Вскоре отец был переведен работать в Осаку, куда уехал один, без семьи.
Однажды из-за простуды я не пошел в гимназию и сидел у отца в кабинете, с интересом рассматривая альбомы, привезенные из-за границы. В особенности меня покорили греческие скульптуры из итальянских музеев. Эти черно-белые фотографии волновали меня больше, чем прочие репродукции обнаженной натуры. Скорее всего, объяснялось это очень просто: скульптуры выглядели более живыми.
В тот день я впервые держал в руках нечто подобное. Отчасти это объяснялось тем, что отец, вечный скупердяй, прятал дорогие альбомы подальше, чтобы дети не хватали их грязными руками (еще он не хотел, чтобы я разглядывал там голых женщин, – о, какое заблуждение!); да потом, я и сам не очень интересовался живописью, не ожидая от нее такого наслаждения, какое доставляли мне иллюстрированные журналы.
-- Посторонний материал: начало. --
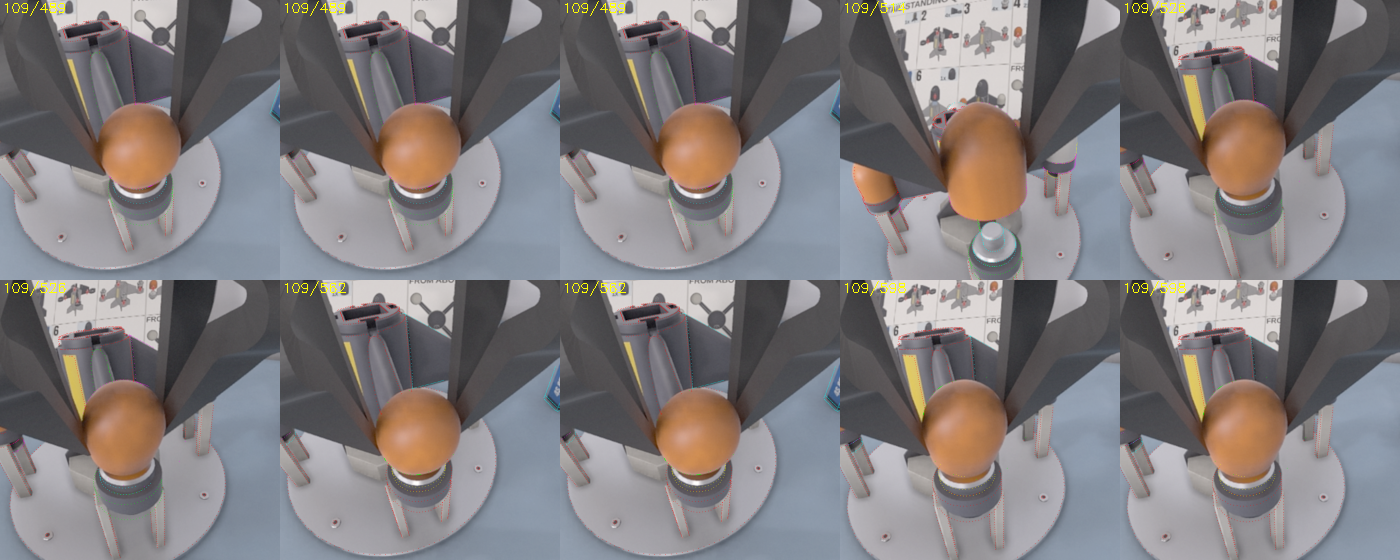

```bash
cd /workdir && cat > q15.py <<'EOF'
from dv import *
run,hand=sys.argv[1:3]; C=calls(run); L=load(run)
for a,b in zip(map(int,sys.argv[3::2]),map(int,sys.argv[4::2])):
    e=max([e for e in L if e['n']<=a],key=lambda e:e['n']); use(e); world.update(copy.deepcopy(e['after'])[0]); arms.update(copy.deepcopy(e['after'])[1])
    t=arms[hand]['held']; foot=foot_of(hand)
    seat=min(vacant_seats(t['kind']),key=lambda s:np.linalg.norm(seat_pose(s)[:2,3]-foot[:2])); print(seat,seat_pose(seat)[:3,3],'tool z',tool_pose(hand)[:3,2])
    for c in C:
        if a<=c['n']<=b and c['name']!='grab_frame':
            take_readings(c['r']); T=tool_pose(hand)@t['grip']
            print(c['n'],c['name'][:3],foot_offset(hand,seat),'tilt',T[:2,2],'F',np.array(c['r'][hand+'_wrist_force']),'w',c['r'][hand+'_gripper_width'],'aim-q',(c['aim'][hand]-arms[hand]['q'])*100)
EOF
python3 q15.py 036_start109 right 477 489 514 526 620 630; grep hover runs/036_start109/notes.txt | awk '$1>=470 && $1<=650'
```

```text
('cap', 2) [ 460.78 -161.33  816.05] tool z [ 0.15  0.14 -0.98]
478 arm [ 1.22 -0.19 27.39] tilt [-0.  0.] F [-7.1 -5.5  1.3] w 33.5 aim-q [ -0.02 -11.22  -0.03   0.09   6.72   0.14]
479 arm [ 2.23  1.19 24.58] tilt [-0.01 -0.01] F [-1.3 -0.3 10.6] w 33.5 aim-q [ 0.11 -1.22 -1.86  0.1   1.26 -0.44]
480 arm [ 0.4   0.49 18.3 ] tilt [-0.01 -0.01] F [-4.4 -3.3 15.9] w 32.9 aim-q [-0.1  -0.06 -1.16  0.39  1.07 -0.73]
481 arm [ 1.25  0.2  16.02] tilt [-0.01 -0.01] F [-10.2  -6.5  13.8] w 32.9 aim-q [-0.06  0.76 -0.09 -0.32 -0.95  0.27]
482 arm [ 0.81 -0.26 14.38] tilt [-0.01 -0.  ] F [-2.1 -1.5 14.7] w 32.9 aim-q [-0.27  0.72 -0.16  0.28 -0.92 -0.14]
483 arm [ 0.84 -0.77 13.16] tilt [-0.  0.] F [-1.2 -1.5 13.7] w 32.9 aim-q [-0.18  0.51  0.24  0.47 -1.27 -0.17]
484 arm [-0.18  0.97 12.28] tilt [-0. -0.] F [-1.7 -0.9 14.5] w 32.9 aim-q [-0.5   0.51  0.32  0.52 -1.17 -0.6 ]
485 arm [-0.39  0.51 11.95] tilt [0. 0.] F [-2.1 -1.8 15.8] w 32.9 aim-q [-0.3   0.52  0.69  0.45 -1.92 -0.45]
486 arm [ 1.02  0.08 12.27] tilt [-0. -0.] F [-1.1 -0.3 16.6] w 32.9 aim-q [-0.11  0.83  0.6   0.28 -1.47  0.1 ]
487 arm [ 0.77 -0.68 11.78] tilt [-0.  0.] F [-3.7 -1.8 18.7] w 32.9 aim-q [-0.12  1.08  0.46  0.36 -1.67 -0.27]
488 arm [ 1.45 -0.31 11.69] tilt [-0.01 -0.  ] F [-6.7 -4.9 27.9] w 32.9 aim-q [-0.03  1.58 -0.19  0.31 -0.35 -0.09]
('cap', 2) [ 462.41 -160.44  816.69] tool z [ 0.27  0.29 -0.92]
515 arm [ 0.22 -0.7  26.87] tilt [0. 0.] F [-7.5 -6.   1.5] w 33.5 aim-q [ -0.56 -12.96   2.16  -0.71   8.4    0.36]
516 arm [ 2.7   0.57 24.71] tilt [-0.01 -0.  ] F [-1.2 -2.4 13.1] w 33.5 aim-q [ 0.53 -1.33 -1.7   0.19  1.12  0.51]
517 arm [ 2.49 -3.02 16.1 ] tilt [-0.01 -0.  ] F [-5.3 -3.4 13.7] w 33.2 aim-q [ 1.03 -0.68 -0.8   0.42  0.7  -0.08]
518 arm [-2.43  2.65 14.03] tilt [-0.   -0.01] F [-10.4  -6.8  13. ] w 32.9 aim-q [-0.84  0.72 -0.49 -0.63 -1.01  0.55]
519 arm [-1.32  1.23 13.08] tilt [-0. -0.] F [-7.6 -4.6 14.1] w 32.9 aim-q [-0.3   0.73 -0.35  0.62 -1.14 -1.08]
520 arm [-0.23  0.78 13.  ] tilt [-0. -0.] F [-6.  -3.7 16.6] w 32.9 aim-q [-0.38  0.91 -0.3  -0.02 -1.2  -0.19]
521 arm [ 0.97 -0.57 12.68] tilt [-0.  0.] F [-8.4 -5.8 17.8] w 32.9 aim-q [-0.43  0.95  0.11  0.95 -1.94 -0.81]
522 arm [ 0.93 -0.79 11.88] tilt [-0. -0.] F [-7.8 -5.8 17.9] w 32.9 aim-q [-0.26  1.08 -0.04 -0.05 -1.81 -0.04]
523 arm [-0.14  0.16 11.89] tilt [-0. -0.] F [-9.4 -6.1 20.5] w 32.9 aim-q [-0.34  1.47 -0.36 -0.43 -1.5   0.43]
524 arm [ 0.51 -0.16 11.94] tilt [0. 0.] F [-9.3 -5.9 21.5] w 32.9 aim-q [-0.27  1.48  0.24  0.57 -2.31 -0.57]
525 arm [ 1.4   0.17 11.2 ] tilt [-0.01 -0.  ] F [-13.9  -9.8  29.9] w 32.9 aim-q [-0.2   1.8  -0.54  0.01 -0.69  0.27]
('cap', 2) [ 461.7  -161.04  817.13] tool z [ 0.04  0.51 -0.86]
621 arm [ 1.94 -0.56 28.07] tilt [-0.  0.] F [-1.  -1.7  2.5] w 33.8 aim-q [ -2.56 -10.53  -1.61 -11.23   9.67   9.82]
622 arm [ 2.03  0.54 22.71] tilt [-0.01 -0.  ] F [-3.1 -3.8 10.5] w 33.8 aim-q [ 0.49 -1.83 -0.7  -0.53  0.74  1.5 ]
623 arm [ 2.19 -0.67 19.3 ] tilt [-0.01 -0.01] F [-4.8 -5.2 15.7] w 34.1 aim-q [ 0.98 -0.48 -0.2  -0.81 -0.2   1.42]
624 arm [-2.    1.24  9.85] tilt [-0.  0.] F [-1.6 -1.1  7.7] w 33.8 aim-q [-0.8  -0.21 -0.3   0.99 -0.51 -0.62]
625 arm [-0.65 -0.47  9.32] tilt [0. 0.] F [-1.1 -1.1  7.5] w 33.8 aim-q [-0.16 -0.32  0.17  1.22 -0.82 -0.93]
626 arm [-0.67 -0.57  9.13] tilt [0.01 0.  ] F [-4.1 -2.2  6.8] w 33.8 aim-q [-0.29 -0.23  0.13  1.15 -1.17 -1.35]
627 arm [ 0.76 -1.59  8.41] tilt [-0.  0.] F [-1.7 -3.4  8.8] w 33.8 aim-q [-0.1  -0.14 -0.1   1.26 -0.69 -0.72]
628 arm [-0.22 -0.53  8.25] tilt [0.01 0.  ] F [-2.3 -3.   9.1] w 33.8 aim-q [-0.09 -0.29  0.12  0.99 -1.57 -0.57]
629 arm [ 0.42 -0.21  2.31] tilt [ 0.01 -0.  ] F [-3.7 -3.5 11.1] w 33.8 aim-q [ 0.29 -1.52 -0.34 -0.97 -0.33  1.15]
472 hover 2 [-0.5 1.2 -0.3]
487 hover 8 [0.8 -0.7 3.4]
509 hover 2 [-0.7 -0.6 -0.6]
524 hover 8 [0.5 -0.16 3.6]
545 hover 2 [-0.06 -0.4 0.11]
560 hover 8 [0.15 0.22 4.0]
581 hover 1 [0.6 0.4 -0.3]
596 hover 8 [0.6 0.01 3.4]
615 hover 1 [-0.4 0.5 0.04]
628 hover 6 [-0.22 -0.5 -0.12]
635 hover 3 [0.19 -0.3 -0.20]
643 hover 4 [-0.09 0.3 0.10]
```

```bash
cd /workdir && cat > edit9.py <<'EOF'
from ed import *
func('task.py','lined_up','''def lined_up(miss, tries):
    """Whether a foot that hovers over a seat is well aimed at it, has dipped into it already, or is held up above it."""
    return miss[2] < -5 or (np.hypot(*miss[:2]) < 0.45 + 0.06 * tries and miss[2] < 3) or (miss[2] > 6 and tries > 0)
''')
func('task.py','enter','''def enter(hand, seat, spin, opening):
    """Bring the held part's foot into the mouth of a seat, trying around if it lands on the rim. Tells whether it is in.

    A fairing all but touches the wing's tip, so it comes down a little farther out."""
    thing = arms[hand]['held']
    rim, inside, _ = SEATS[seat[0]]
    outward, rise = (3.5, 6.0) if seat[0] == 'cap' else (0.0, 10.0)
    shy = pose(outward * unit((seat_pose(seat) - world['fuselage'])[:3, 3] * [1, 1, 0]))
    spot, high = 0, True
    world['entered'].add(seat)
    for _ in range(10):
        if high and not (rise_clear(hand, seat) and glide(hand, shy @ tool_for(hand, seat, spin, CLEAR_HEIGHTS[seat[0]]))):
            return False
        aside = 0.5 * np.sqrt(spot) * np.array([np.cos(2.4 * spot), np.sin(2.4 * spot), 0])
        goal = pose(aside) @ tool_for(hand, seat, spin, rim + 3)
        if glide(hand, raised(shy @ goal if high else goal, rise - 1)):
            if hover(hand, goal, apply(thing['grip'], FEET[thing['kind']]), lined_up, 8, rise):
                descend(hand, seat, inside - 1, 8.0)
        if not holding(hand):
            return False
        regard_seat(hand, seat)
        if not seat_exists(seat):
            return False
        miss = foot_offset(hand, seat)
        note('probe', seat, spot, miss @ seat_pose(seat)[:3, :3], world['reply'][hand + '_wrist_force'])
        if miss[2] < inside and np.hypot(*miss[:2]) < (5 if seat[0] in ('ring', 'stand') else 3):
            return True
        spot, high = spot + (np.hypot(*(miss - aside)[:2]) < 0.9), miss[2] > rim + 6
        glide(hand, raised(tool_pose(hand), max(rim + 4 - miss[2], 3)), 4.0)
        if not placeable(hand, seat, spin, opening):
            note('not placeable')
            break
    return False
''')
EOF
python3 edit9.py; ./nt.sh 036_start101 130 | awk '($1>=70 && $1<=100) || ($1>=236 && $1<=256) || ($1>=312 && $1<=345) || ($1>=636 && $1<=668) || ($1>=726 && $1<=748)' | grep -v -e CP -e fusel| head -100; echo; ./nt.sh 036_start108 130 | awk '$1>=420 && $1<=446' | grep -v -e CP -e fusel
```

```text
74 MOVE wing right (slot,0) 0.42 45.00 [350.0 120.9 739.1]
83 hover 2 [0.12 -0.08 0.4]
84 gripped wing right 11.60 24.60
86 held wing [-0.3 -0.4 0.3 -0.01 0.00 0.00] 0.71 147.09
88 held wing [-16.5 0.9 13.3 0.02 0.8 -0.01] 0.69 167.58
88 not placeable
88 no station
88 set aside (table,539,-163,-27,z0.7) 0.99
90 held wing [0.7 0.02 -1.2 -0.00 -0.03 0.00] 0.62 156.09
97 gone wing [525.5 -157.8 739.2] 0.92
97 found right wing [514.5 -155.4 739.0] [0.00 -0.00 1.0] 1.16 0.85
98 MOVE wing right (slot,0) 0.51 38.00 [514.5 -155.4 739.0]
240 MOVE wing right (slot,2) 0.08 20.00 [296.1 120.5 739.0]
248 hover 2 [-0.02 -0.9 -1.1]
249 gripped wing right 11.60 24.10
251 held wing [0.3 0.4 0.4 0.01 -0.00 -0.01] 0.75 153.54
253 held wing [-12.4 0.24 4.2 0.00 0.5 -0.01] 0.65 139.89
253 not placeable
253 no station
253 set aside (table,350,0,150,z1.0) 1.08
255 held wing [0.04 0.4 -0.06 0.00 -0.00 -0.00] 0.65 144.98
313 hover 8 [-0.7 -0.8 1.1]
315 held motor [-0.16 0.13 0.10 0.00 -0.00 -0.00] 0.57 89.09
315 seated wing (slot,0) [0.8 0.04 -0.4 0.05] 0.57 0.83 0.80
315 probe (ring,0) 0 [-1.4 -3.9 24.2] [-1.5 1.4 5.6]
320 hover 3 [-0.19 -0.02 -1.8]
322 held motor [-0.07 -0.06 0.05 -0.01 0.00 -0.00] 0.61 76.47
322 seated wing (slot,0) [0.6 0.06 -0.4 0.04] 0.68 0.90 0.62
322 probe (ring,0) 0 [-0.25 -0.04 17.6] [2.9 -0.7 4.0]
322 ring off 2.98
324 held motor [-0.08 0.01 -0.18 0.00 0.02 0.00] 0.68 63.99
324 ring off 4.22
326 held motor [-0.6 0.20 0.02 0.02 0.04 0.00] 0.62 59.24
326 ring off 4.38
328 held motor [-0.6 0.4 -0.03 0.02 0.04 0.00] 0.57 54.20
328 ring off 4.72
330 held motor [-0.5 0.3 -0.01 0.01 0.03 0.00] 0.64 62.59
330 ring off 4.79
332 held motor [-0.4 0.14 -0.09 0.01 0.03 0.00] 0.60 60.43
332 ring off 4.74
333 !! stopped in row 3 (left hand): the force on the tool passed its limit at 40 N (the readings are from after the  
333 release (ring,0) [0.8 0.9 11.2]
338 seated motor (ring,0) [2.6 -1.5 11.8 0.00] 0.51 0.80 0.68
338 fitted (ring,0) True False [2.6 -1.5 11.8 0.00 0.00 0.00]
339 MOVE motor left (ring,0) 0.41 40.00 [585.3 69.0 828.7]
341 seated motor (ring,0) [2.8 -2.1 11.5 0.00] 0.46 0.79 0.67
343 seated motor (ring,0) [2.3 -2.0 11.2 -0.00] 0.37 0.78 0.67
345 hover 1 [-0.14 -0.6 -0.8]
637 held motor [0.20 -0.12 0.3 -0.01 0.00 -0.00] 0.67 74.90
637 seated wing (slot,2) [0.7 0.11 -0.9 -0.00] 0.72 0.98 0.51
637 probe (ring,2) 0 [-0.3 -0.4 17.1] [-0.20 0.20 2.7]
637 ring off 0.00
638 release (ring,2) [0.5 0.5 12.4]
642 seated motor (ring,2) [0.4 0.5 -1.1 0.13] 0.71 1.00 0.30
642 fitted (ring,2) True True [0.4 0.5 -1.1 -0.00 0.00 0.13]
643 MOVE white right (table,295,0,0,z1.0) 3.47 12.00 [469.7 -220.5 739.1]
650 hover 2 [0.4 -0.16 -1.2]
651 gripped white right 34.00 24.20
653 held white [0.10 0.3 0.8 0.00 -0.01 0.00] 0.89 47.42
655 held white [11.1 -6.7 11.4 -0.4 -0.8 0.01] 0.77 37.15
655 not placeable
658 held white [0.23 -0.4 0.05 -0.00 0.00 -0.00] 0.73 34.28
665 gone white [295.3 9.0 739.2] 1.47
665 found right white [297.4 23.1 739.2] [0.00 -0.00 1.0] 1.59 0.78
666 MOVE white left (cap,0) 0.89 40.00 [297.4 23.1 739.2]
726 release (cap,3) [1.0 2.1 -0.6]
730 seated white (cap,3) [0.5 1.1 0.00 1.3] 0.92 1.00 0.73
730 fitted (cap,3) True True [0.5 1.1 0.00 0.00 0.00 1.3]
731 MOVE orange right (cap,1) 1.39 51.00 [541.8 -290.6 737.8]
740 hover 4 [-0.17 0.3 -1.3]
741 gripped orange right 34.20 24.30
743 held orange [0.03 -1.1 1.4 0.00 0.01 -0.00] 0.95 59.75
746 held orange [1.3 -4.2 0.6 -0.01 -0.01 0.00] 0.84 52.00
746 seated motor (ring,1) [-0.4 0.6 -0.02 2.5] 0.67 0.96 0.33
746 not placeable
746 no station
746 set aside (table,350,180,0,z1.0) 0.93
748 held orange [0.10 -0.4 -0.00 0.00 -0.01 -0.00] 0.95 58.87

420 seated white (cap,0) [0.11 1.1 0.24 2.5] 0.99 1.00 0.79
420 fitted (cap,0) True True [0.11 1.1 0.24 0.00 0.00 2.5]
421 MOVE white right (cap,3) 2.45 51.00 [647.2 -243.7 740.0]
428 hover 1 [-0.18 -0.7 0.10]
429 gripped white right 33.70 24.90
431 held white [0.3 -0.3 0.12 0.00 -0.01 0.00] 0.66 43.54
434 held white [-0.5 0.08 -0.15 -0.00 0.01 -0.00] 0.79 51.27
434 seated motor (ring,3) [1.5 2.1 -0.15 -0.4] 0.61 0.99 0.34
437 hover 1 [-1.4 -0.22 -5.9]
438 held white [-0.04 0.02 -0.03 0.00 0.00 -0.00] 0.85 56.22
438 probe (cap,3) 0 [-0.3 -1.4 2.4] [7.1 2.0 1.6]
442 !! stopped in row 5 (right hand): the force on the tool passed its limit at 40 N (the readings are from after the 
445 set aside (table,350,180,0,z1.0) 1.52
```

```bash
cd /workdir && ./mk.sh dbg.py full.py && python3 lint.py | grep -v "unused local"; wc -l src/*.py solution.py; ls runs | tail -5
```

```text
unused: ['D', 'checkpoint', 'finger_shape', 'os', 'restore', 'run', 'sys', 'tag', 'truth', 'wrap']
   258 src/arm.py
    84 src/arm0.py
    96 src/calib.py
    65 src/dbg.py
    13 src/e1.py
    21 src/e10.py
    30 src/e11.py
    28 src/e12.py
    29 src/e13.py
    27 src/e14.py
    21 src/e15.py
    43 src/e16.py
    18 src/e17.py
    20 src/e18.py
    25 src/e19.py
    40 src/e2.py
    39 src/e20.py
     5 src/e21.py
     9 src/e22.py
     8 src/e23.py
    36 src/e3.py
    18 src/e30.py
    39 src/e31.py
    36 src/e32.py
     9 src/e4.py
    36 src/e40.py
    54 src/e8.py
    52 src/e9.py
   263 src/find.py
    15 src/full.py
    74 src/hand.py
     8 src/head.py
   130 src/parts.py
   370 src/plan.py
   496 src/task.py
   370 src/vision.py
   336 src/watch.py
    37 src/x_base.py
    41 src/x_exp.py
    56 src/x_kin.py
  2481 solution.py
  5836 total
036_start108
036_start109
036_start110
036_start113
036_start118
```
Итак, я сидел и перелистывал справа налево страницы альбома, их оставалось уже совсем немного. И вдруг взору моему открылся образ, созданный специально для меня и давно меня дожидавшийся.
Это была репродукция «Святого Себастьяна» кисти Гвидо Рени note 10, из картинной галереи генуэзского Палаццо-Россо.
Святой Себастьян был привязан к черному кривому стволу дерева; за его спиной виднелся по-тициановски мрачный фон: темный лес, вечернее небо, тусклый ландшафт. Обнаженное тело божественно прекрасного юноши было прижато к дереву, но кроме веревок, стягивавших высоко поднятые руки, других пут видно не было. Бедра святого Себастьяна прикрывал кусок грубой белой ткани.
Я догадался, что это какой-то христианский мученик. Однако в творении Гвидо Рени, мастера позднего Ренессанса и последователя эклектизма, даже чисто христианский сюжет обрел аромат язычества. Тело Себастьяна, не уступавшего красотой самому Антиною, прекрасно; на нем не видны следы истязаний, как у других святых, над ним не властна старость. Оно излучает лишь сияние молодости, красоты и наслаждения.
Это ослепительно белое тело, оттененное мрачным, размытым фоном, светоносно. Мускулистые руки преторианца, привыкшие владеть луком и мечом, грубо заломлены над головой; запястья их стянуты веревкой. Лицо поднято вверх, широко раскрытые глаза созерцают свет небесный, взгляд их ясен и спокоен. В напряженной груди, тугом животе, слегка вывернутых бедрах – не конвульсия физического страдания, а меланхолический экстаз, словно от звуков музыки. Если б не стрелы, впившиеся одна слева, под мышку, другая справа, в бок, можно было бы подумать, что этот римский атлет отдыхает в саду, прислонившись спиной к дереву.